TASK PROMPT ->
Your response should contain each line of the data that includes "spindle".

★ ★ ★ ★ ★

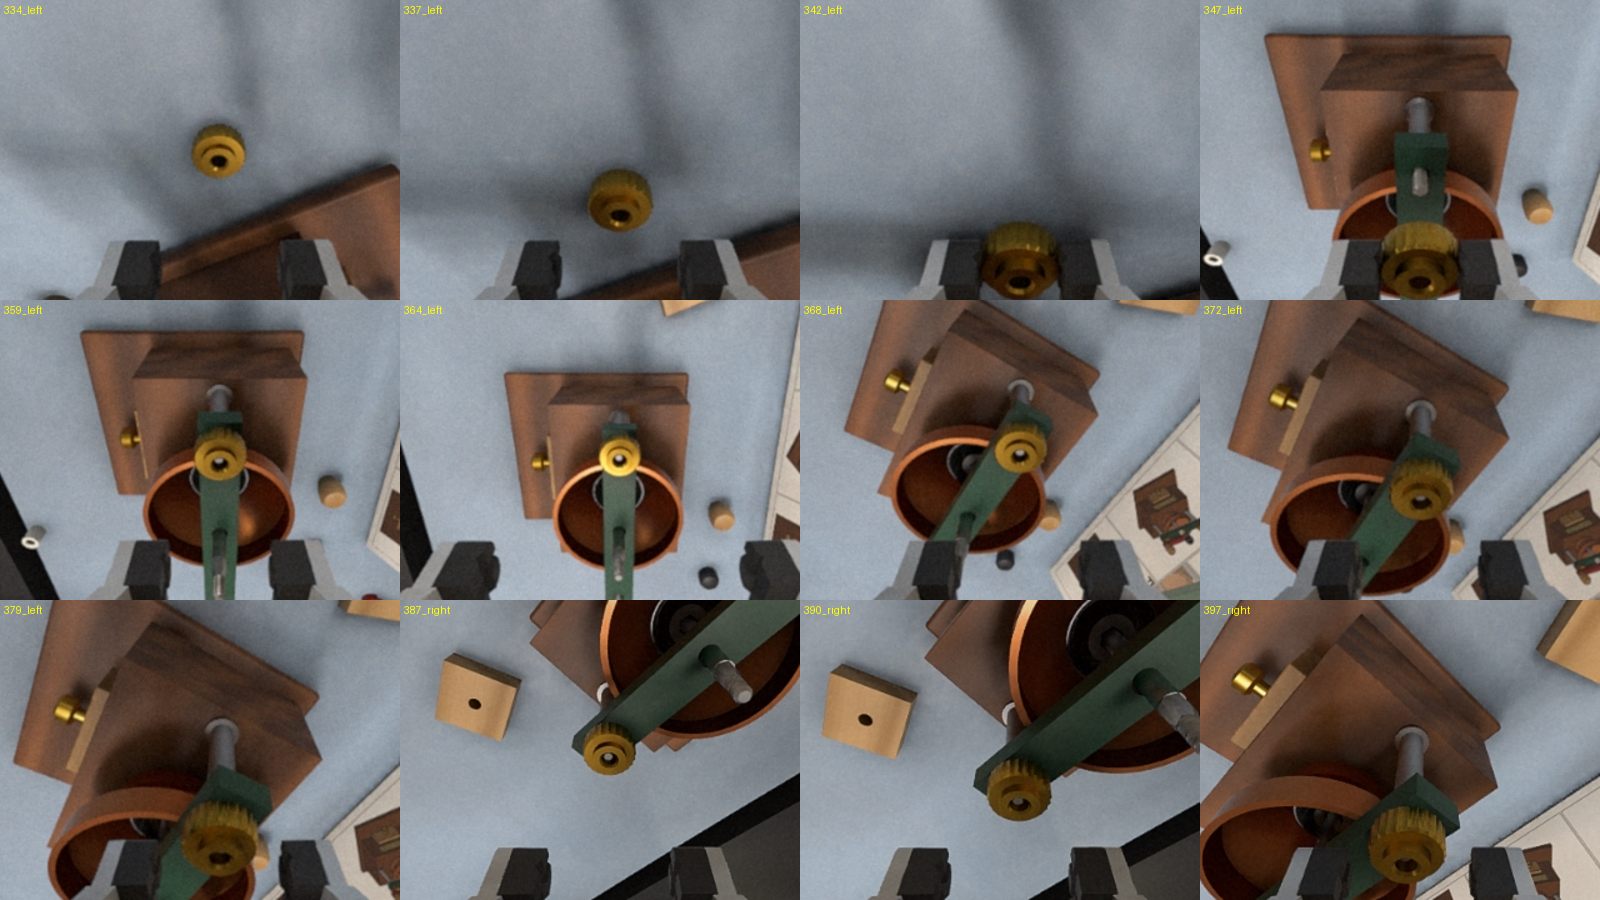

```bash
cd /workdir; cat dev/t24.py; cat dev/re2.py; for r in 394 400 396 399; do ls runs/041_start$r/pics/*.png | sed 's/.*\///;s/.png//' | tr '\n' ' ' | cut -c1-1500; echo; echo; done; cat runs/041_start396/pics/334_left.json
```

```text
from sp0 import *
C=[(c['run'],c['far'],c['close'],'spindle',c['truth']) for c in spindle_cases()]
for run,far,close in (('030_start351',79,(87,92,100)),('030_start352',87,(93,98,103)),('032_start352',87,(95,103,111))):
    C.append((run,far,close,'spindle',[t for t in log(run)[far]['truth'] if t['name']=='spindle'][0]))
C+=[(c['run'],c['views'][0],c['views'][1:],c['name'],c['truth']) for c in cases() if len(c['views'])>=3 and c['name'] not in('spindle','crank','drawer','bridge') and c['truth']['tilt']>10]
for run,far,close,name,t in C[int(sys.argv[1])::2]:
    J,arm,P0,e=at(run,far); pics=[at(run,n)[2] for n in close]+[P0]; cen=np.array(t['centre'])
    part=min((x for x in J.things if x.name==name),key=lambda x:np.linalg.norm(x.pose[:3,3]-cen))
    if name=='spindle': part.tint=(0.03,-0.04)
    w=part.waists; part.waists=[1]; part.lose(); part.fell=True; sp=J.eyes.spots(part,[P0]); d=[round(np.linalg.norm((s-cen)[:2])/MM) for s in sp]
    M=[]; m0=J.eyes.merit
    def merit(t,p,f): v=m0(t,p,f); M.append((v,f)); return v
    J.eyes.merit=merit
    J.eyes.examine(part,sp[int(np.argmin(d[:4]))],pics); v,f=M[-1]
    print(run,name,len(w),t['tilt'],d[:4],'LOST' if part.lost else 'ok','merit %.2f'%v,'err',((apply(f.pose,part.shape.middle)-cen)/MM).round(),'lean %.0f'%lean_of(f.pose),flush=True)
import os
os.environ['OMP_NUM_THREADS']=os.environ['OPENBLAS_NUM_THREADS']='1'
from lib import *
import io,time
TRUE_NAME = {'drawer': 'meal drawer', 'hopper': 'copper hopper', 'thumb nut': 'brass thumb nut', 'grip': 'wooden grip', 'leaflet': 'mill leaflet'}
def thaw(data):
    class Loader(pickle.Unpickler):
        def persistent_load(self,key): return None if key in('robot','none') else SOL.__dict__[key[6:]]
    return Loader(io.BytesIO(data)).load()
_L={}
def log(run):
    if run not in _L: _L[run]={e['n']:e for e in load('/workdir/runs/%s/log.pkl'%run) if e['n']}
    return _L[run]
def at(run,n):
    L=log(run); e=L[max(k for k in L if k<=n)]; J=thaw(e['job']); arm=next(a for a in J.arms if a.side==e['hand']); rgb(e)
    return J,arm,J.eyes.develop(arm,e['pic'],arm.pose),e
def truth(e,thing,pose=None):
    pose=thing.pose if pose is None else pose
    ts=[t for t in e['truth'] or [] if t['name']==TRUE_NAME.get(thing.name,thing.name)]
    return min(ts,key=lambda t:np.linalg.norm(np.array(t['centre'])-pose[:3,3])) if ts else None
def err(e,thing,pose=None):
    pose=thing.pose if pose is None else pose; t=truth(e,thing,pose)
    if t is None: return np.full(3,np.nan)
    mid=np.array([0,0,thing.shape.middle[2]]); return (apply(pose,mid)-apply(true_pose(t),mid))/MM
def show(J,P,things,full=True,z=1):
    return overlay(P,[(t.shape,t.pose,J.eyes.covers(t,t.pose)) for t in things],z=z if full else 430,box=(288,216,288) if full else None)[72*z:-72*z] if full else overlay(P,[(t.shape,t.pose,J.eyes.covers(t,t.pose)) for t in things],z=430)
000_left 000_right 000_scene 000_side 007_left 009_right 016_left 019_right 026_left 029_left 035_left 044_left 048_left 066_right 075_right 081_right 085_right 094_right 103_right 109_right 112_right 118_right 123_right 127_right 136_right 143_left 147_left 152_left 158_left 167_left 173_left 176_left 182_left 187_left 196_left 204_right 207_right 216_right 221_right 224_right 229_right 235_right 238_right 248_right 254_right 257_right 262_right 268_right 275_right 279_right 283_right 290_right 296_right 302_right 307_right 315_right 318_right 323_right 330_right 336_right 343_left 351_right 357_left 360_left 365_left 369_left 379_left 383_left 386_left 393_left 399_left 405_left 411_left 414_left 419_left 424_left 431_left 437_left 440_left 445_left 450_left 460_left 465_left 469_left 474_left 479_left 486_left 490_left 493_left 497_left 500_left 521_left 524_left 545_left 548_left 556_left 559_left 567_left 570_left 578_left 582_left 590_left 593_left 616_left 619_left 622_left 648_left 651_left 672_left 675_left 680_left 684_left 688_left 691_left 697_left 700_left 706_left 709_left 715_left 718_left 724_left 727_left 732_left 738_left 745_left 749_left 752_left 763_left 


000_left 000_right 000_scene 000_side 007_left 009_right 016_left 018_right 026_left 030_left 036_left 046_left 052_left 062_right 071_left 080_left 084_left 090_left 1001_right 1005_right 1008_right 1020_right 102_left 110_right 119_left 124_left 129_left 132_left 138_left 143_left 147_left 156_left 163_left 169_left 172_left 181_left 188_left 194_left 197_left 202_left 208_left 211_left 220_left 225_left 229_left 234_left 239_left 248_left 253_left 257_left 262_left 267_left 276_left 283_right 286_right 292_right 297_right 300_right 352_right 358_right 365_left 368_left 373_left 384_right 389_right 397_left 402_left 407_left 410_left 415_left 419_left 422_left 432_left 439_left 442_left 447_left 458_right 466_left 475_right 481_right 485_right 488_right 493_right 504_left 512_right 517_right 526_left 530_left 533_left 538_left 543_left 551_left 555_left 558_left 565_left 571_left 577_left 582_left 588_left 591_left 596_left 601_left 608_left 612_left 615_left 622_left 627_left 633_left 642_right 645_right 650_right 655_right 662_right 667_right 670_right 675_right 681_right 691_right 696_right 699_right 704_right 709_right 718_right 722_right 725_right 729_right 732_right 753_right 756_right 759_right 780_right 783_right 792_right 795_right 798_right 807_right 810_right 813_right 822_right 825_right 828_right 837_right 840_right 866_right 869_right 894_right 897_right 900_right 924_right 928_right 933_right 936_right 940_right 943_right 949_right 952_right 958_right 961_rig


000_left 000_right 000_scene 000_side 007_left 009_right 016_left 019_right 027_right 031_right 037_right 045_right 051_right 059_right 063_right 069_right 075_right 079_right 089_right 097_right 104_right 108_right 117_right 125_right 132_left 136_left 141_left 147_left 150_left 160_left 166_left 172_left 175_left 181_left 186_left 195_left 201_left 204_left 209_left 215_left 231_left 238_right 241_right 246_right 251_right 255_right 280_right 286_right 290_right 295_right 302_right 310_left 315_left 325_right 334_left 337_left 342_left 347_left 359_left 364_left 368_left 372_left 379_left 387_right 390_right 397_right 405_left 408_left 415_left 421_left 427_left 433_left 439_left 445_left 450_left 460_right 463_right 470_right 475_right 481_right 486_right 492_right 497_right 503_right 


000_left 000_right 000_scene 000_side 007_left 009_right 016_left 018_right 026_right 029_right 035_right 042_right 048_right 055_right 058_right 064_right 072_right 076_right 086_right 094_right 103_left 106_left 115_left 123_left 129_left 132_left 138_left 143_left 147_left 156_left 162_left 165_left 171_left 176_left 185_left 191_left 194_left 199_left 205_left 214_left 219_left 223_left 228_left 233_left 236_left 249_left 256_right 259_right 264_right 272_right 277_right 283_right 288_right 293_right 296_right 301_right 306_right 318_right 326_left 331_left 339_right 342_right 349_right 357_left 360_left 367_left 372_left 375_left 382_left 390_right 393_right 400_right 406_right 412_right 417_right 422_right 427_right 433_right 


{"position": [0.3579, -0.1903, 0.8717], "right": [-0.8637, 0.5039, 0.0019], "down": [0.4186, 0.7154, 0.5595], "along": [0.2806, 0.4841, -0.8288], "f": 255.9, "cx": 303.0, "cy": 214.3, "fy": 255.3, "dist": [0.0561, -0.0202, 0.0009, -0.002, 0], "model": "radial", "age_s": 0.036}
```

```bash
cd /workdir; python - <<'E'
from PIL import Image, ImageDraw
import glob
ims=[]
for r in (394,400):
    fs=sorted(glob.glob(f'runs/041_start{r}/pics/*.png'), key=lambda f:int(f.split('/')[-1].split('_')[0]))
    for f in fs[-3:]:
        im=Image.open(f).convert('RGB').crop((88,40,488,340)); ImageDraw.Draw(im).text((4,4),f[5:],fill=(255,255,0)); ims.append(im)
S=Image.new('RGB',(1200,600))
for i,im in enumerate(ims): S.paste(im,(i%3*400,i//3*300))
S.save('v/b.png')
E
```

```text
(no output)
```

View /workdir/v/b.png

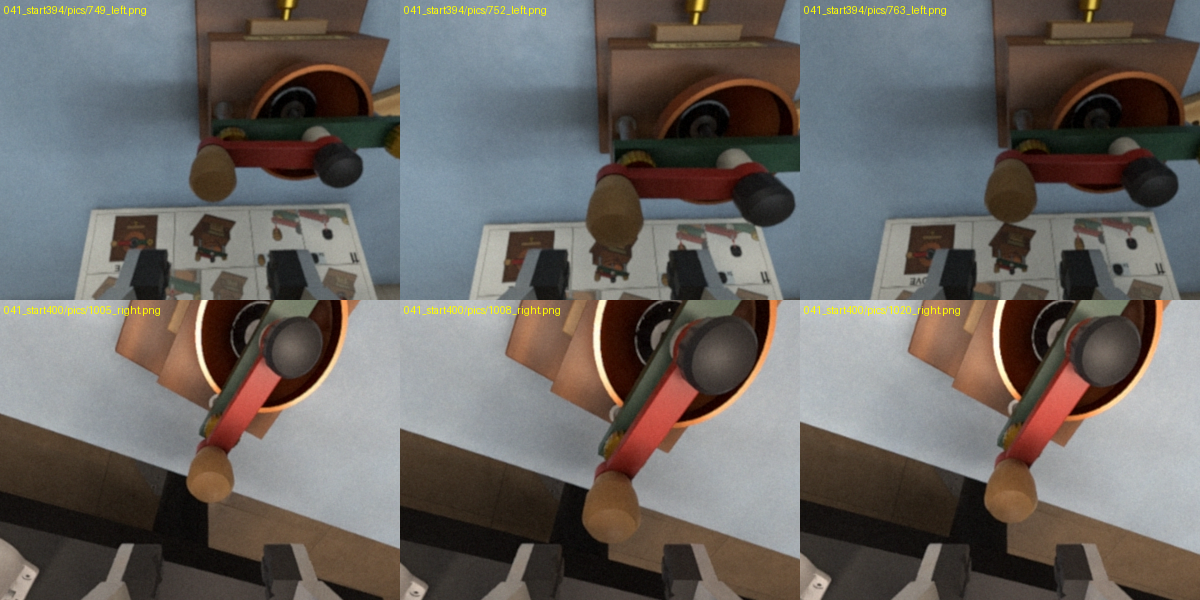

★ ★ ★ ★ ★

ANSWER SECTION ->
C=[(c['run'],c['far'],c['close'],'spindle',c['truth']) for c in spindle_cases()]
    C.append((run,far,close,'spindle',[t for t in log(run)[far]['truth'] if t['name']=='spindle'][0]))
C+=[(c['run'],c['views'][0],c['views'][1:],c['name'],c['truth']) for c in cases() if len(c['views'])>=3 and c['name'] not in('spindle','crank','drawer','bridge') and c['truth']['tilt']>10]
    if name=='spindle': part.tint=(0.03,-0.04)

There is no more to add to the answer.